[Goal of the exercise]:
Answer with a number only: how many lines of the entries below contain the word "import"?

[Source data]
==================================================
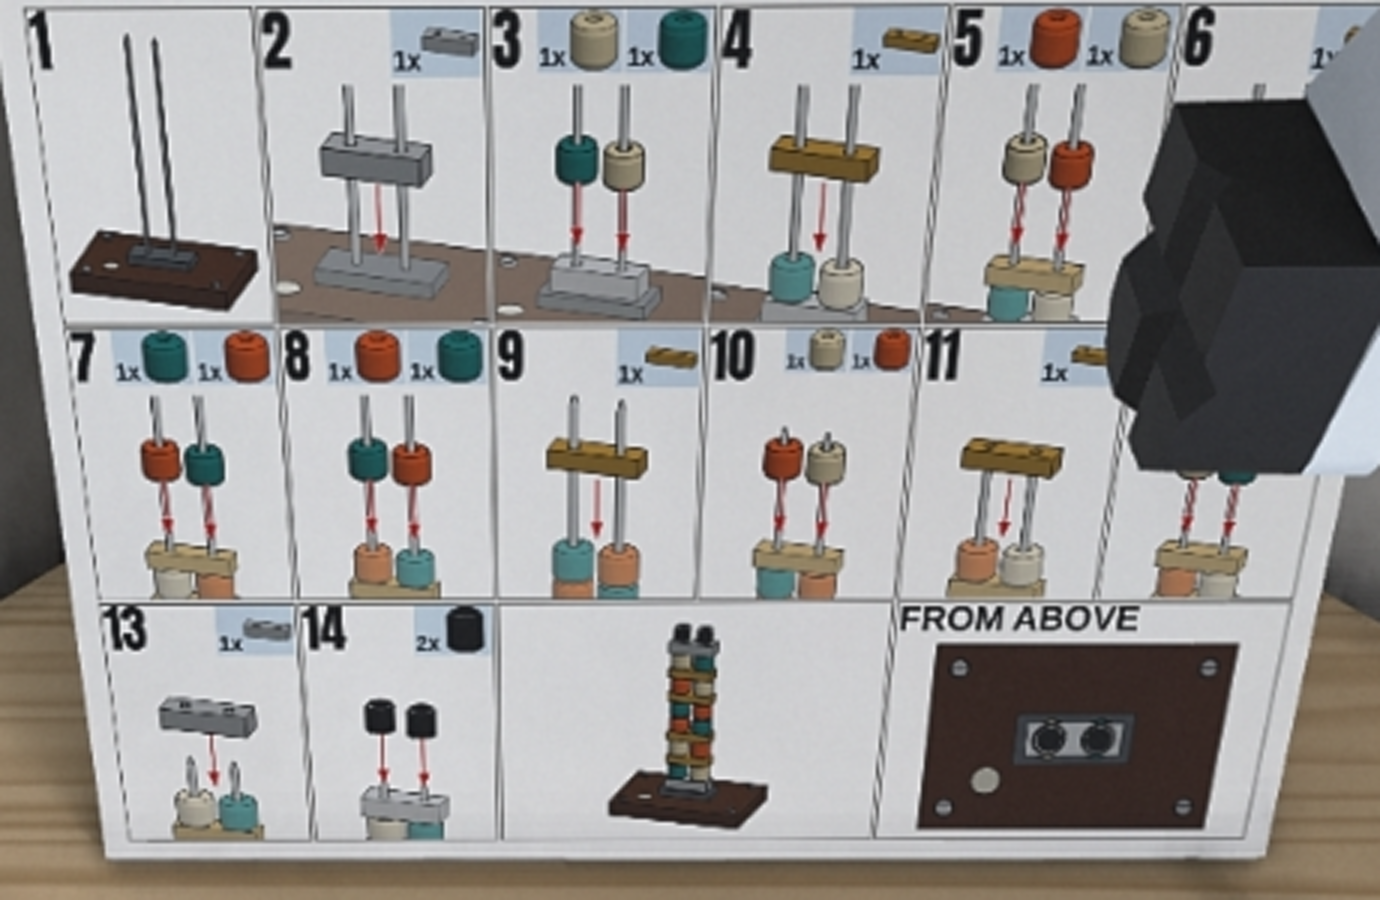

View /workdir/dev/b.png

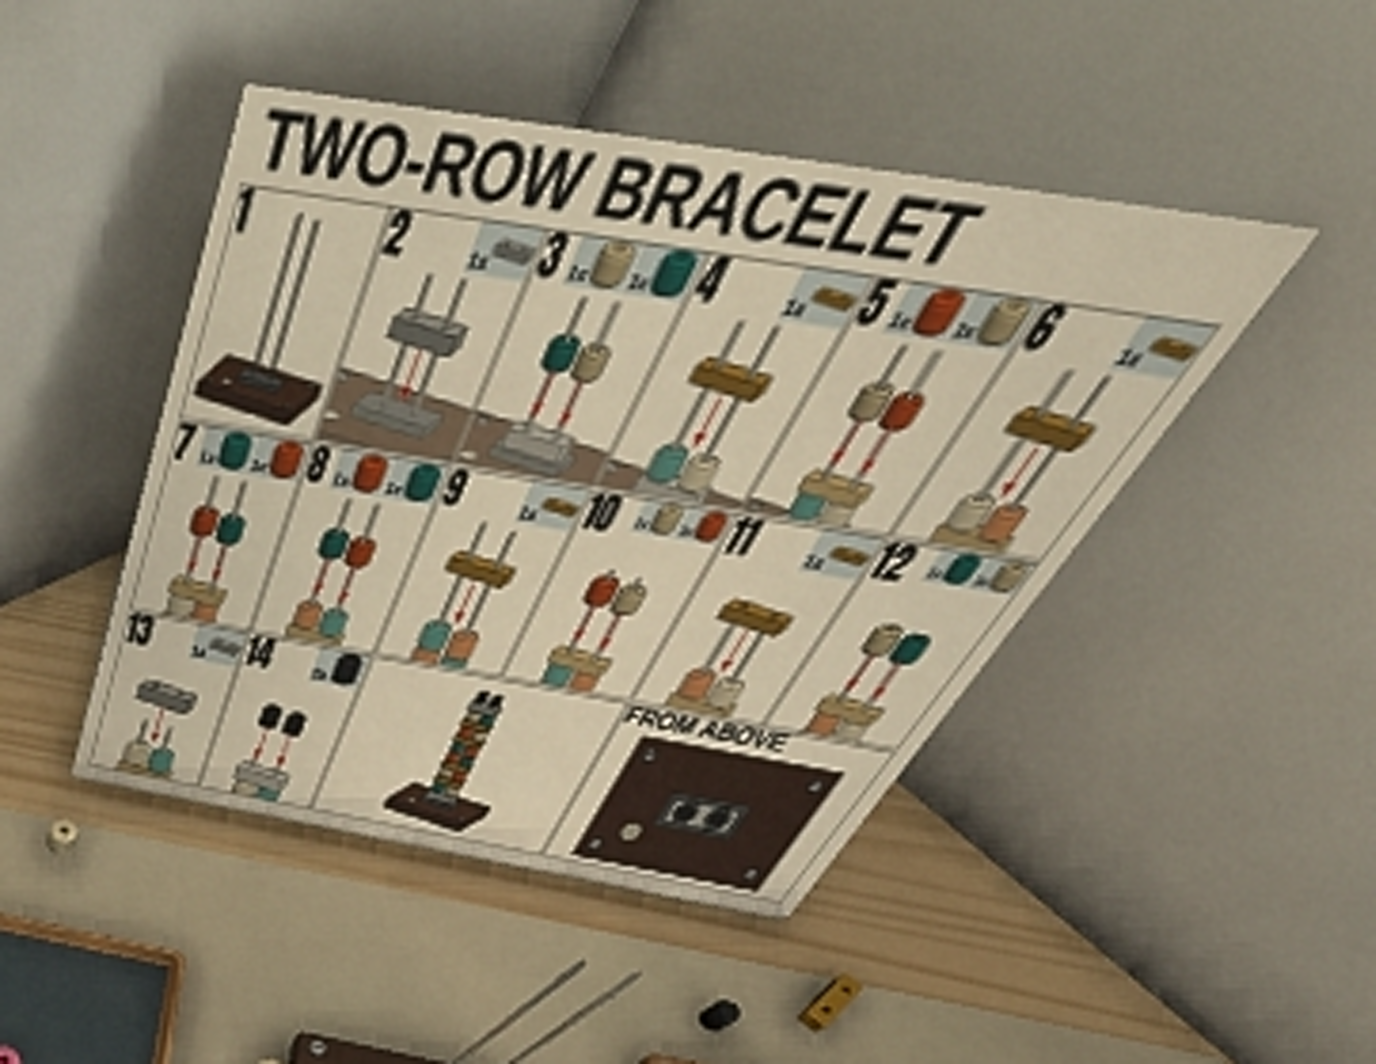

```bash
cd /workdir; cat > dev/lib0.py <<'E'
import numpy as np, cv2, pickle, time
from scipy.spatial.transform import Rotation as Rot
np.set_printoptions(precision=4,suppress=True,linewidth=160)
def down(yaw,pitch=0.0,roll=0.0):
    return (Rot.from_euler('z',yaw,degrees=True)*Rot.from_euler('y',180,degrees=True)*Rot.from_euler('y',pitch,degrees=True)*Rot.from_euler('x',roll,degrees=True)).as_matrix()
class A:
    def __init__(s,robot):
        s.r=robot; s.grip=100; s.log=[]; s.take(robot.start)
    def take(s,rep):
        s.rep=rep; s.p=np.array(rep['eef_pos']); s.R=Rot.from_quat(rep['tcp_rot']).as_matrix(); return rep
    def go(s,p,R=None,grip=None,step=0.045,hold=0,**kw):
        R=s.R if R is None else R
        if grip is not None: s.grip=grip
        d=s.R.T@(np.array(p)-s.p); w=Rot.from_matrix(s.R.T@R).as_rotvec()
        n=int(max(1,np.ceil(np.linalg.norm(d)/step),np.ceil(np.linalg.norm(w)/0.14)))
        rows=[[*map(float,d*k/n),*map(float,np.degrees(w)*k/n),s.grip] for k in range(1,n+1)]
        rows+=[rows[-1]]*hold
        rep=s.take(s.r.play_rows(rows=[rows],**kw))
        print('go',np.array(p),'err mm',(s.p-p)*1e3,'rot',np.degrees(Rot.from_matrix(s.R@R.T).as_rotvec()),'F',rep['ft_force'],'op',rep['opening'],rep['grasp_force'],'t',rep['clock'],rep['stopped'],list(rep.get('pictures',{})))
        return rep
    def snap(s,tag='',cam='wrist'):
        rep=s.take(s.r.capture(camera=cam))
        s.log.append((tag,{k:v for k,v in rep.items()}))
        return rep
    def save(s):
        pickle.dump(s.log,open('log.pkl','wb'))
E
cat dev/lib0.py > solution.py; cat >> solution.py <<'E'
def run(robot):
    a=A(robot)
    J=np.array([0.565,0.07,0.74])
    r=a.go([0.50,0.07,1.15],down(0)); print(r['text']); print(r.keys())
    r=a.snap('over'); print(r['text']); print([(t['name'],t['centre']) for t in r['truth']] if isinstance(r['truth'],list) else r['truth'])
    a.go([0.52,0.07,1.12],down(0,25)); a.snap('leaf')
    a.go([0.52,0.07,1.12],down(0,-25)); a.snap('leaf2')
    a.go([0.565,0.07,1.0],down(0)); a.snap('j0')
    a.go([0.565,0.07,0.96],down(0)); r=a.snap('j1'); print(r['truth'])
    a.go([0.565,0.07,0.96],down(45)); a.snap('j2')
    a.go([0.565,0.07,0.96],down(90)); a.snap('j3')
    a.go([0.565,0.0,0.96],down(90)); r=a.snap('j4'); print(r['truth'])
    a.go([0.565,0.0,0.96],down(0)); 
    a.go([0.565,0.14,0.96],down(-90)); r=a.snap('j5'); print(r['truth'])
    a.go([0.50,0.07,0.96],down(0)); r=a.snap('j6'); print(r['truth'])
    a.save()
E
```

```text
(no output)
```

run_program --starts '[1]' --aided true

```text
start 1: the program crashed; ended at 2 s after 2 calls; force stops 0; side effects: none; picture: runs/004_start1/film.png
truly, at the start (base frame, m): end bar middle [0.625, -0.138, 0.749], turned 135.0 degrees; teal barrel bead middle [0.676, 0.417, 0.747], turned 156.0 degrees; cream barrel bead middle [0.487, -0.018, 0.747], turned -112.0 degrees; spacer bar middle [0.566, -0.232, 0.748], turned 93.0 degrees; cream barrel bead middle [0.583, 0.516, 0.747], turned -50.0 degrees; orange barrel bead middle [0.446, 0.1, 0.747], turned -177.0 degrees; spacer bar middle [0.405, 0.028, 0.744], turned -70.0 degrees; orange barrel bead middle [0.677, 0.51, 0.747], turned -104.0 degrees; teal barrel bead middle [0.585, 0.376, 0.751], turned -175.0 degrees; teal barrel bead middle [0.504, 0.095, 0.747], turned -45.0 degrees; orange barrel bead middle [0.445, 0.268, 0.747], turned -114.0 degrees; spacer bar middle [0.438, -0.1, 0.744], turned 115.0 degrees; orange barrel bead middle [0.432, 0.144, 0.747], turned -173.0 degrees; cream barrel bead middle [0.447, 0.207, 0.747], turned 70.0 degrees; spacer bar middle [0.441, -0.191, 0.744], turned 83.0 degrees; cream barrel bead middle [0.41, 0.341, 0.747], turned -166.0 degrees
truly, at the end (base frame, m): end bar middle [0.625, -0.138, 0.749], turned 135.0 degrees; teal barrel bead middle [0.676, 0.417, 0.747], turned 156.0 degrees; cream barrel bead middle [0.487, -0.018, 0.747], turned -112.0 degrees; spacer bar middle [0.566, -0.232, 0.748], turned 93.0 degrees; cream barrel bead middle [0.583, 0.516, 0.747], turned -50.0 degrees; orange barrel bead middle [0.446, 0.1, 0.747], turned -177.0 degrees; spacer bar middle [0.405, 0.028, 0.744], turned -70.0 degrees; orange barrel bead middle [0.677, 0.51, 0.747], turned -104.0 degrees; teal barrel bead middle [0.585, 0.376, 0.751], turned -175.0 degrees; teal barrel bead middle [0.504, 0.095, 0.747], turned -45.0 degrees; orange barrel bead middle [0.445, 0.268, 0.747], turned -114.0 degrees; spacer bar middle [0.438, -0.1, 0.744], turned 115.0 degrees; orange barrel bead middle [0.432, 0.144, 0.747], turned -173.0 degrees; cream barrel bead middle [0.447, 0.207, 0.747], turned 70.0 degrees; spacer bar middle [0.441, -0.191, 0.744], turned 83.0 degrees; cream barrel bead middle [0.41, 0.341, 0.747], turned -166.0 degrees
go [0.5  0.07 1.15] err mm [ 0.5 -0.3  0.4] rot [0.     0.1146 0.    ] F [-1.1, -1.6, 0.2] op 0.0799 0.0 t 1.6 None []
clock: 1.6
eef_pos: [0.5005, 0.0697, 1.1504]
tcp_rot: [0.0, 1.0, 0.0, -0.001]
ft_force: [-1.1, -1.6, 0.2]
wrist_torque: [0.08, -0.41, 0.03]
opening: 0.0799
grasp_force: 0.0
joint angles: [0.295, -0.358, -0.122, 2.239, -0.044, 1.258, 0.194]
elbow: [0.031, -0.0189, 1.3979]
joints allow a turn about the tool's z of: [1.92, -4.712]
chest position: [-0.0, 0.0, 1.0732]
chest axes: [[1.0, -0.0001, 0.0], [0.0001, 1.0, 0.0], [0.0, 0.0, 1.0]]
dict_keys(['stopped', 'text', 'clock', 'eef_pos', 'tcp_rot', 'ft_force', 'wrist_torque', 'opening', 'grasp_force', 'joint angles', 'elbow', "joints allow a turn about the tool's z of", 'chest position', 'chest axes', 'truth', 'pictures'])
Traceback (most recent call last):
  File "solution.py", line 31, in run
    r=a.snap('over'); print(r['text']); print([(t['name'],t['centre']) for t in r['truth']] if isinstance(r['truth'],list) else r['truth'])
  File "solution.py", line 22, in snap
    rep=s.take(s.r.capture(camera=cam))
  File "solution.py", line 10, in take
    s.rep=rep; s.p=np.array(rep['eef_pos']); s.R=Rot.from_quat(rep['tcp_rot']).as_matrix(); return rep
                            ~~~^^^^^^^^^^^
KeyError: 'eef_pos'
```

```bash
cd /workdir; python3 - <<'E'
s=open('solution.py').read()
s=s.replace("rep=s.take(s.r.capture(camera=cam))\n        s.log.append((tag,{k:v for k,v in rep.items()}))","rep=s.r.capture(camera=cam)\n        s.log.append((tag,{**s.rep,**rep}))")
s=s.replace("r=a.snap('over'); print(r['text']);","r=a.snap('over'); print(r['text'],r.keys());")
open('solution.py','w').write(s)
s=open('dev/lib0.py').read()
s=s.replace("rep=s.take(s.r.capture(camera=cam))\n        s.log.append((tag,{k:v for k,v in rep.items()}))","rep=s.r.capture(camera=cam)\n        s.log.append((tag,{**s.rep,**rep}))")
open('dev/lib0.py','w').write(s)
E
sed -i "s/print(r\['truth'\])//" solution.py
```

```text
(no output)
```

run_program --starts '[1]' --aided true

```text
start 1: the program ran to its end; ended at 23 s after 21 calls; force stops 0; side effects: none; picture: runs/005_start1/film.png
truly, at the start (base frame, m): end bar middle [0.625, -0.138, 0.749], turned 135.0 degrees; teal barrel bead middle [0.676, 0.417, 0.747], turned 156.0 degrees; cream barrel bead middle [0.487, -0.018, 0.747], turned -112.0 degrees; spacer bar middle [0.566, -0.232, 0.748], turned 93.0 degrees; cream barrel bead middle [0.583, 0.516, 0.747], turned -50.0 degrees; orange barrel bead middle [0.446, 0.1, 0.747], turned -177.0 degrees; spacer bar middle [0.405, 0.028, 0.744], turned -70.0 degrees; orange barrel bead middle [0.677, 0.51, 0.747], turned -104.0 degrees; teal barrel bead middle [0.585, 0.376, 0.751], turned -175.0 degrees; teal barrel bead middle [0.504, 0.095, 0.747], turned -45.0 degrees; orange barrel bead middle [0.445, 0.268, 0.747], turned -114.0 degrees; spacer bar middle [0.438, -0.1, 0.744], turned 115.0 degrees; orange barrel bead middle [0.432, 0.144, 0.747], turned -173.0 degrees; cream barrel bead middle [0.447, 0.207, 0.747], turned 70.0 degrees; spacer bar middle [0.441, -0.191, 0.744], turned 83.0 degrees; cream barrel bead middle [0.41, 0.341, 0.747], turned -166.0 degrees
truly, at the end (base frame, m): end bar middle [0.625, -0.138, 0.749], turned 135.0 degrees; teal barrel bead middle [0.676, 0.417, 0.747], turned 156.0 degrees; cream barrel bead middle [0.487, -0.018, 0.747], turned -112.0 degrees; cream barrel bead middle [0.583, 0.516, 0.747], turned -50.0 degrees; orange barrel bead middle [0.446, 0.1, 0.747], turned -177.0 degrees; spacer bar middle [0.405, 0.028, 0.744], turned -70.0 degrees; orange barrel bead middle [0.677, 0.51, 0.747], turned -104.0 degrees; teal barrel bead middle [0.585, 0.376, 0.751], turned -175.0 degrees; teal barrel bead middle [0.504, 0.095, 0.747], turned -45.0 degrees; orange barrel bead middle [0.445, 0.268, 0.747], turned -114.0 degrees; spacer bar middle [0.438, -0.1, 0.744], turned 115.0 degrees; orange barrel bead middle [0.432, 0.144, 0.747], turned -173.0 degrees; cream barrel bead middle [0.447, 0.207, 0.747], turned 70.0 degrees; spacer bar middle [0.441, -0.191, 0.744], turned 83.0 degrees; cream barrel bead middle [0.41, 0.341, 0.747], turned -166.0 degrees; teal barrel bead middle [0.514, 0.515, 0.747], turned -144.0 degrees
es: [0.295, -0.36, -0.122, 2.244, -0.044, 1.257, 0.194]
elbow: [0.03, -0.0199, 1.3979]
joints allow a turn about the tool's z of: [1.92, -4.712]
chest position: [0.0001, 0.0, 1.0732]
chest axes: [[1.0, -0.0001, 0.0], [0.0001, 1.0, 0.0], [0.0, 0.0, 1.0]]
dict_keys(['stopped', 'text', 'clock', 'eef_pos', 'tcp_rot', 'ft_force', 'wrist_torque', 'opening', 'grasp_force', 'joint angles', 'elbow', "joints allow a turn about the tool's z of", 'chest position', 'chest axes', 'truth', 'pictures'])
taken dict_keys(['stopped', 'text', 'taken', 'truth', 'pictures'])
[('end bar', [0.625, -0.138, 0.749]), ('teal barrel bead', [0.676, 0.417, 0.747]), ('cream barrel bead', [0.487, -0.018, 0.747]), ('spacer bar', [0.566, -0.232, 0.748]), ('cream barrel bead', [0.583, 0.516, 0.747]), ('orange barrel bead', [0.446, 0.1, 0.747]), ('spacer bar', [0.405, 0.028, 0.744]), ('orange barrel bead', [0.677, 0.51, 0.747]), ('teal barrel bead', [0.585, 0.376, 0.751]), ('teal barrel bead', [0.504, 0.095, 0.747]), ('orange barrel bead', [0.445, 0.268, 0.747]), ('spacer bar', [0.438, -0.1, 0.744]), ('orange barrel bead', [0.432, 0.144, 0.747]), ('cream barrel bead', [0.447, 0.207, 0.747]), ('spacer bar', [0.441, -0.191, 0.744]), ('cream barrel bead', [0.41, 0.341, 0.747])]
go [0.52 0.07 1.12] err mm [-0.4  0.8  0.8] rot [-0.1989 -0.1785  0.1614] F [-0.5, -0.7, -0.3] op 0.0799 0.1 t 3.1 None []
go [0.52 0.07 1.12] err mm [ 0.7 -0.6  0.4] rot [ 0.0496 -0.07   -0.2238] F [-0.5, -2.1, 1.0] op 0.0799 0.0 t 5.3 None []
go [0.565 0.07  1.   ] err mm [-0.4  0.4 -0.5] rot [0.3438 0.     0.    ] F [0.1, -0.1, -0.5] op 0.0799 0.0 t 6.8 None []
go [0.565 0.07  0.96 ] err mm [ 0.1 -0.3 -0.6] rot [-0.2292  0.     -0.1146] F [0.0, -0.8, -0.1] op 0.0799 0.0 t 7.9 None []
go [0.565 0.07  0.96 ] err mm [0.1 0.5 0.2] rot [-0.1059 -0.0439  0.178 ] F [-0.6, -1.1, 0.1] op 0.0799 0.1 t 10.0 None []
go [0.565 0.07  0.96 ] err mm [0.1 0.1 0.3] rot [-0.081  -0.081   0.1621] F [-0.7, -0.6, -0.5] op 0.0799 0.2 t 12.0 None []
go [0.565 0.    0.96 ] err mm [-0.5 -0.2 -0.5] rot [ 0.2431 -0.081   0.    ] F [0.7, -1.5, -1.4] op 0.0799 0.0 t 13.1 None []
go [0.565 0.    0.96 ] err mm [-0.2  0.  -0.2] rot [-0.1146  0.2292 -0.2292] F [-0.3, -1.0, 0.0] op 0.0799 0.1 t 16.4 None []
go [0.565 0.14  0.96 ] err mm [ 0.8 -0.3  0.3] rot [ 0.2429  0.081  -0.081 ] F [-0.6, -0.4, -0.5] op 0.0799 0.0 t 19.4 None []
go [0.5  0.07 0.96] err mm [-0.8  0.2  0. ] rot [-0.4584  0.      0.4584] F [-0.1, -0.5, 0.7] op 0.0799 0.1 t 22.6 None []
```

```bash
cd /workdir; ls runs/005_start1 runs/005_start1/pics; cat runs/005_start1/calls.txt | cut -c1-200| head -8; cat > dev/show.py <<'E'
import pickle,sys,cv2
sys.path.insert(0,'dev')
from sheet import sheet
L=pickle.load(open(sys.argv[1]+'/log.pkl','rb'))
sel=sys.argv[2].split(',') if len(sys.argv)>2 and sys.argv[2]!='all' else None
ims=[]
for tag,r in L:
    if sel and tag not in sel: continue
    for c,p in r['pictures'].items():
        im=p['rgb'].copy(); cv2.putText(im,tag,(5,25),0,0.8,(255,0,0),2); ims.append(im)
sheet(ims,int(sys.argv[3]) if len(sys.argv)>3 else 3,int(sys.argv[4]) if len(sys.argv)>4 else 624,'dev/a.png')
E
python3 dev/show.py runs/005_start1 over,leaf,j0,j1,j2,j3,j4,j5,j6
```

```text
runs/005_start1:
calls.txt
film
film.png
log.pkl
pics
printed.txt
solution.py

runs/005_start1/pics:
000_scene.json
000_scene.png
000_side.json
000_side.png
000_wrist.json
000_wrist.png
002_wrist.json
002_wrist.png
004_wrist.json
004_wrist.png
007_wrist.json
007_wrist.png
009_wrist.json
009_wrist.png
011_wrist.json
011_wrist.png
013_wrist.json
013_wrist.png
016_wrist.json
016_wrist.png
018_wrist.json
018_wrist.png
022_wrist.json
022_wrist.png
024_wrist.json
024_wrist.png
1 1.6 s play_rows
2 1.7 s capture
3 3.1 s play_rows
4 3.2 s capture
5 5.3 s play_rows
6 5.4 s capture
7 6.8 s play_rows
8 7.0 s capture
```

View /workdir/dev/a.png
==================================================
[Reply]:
4